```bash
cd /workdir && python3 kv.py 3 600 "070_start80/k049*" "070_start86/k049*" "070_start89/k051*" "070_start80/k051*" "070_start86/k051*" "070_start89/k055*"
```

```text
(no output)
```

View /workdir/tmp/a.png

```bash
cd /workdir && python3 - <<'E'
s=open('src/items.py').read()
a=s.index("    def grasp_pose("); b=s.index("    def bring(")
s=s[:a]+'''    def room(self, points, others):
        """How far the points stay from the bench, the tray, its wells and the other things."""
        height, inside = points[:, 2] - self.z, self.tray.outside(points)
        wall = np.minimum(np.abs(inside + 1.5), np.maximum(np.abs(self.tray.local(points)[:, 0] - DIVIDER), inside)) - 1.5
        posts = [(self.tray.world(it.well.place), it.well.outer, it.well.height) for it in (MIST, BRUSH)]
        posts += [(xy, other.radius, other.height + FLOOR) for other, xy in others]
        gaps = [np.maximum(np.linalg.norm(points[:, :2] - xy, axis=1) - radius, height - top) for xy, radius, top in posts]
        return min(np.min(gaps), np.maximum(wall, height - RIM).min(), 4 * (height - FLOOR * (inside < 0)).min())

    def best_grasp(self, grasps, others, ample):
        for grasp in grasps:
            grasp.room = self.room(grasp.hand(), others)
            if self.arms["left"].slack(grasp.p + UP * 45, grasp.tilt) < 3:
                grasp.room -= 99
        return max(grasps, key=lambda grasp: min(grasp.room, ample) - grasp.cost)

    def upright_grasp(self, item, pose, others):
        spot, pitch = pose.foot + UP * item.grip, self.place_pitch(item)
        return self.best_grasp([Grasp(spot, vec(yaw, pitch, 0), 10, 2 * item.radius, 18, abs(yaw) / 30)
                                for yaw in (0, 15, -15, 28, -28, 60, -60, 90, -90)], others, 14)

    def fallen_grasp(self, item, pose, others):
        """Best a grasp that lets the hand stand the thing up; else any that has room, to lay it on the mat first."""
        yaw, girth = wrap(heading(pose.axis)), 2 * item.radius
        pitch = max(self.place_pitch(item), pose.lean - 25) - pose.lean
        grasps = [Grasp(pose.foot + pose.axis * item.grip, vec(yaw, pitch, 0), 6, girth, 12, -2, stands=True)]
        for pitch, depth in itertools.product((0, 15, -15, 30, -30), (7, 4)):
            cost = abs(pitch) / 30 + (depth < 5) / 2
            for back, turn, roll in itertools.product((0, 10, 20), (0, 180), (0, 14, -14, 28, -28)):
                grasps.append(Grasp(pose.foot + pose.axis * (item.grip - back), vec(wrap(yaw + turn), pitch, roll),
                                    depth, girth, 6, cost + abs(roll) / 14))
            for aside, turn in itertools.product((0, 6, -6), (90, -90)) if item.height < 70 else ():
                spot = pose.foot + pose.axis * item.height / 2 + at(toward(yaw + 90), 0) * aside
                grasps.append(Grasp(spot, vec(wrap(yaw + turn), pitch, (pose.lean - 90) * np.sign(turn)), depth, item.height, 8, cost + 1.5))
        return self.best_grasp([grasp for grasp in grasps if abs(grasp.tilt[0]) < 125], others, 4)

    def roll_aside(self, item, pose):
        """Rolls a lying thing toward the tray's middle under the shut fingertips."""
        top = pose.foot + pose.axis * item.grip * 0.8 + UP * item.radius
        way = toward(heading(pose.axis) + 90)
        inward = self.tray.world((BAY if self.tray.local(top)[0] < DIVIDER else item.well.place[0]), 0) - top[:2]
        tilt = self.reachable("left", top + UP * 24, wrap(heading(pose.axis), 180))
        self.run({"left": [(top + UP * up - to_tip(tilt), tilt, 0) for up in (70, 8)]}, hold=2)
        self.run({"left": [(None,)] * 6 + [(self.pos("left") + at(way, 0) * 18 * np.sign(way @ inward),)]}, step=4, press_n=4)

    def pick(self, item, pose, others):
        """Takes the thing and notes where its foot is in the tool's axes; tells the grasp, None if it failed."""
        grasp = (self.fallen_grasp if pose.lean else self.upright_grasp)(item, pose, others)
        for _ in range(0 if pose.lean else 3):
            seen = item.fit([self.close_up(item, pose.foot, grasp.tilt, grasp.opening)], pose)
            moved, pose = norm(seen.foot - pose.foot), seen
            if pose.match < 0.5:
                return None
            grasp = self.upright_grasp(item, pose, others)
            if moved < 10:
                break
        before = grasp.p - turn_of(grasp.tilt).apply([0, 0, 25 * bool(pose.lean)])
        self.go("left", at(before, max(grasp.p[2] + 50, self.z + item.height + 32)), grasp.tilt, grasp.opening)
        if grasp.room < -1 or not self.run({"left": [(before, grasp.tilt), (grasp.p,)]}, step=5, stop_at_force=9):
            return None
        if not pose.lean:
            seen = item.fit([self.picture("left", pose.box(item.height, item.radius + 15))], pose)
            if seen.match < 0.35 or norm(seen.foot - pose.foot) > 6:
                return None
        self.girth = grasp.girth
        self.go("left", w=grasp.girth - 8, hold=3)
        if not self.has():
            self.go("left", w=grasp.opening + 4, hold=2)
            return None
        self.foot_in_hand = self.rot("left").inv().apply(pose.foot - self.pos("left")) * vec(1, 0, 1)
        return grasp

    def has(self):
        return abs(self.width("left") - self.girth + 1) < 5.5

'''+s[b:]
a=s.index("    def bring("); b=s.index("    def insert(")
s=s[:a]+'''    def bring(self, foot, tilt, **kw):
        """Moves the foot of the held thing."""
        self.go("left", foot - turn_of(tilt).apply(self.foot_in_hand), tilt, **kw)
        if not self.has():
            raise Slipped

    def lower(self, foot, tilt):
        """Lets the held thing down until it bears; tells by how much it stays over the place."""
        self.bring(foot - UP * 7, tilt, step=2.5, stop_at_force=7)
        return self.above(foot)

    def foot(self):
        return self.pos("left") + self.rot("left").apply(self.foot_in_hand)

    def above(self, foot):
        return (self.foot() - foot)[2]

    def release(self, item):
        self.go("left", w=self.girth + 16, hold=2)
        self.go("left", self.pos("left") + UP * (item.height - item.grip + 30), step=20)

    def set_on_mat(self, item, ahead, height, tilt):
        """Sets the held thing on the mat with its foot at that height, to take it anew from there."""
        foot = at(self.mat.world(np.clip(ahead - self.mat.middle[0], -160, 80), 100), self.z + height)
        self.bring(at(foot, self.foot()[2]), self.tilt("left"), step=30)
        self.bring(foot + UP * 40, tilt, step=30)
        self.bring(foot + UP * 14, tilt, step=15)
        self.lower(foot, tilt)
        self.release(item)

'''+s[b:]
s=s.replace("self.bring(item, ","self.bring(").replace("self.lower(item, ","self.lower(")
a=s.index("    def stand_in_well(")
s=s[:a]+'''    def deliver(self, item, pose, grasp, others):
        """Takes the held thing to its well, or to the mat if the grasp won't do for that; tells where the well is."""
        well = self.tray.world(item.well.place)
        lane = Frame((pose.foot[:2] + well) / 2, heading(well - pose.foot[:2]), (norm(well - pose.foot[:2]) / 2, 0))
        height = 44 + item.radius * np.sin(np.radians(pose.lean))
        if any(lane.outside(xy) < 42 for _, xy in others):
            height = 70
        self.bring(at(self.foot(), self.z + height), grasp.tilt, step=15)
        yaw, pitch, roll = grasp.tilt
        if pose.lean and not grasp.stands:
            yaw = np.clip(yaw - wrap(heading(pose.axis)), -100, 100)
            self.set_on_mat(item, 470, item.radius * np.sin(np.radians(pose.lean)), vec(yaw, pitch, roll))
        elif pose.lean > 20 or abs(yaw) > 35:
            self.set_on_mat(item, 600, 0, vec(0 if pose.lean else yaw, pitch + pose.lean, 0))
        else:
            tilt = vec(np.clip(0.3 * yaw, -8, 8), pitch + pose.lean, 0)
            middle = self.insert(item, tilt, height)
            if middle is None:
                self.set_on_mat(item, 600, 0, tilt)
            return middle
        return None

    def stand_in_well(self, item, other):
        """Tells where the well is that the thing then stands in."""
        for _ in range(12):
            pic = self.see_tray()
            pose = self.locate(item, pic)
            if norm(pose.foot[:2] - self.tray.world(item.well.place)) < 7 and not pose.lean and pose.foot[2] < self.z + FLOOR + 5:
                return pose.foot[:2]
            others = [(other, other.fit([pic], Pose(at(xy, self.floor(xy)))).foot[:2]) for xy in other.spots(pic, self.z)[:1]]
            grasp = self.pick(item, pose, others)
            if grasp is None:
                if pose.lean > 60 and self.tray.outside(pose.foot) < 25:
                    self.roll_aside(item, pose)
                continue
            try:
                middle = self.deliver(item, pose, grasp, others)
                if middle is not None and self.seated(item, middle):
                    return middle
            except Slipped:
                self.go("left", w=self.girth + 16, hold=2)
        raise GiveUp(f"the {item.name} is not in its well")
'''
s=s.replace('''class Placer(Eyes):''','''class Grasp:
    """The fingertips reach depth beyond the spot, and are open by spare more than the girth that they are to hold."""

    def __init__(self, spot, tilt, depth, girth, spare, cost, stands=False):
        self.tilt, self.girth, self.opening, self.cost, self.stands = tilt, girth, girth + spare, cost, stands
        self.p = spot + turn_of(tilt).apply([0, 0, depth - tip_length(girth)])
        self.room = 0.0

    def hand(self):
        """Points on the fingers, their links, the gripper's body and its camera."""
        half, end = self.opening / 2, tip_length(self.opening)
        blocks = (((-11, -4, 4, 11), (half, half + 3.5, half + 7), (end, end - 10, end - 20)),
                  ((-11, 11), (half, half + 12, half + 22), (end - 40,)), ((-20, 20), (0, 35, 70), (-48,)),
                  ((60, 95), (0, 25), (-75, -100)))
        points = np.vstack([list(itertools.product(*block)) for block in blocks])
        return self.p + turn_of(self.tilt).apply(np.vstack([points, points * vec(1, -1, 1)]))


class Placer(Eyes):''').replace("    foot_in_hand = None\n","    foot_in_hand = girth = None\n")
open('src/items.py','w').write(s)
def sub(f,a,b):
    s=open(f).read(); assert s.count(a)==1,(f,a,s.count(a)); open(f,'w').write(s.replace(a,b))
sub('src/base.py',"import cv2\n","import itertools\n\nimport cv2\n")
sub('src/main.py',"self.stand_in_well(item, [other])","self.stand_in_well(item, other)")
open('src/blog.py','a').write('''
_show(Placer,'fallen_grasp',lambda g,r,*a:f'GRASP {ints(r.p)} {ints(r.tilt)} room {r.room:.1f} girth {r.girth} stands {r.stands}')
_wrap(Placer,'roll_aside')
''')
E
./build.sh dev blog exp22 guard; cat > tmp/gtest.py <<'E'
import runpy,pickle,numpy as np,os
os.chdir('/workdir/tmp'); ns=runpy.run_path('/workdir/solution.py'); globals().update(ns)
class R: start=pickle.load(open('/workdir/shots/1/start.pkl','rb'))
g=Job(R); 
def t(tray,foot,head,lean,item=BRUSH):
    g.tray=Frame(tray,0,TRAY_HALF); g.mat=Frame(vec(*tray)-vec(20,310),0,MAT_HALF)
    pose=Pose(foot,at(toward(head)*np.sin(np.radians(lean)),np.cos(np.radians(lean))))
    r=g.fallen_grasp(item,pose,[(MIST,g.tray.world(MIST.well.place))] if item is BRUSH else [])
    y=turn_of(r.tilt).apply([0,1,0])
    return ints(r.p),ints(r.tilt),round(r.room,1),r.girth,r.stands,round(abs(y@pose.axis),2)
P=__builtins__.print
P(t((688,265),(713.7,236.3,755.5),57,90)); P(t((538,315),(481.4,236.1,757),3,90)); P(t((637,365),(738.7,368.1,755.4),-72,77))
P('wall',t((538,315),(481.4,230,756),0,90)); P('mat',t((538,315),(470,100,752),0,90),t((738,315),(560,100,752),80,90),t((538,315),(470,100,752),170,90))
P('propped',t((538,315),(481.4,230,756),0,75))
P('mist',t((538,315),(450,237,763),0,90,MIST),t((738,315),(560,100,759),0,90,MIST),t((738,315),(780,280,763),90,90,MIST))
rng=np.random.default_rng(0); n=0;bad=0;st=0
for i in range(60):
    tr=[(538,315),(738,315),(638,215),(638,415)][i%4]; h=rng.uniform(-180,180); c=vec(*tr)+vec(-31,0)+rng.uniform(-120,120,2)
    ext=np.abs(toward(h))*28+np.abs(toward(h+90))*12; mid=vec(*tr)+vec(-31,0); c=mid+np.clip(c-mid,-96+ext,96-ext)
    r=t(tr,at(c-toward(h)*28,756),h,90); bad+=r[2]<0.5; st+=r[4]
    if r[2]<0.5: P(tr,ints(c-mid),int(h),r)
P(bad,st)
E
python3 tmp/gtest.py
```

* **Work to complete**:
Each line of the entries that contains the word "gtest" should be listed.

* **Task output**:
./build.sh dev blog exp22 guard; cat > tmp/gtest.py <<'E'
python3 tmp/gtest.py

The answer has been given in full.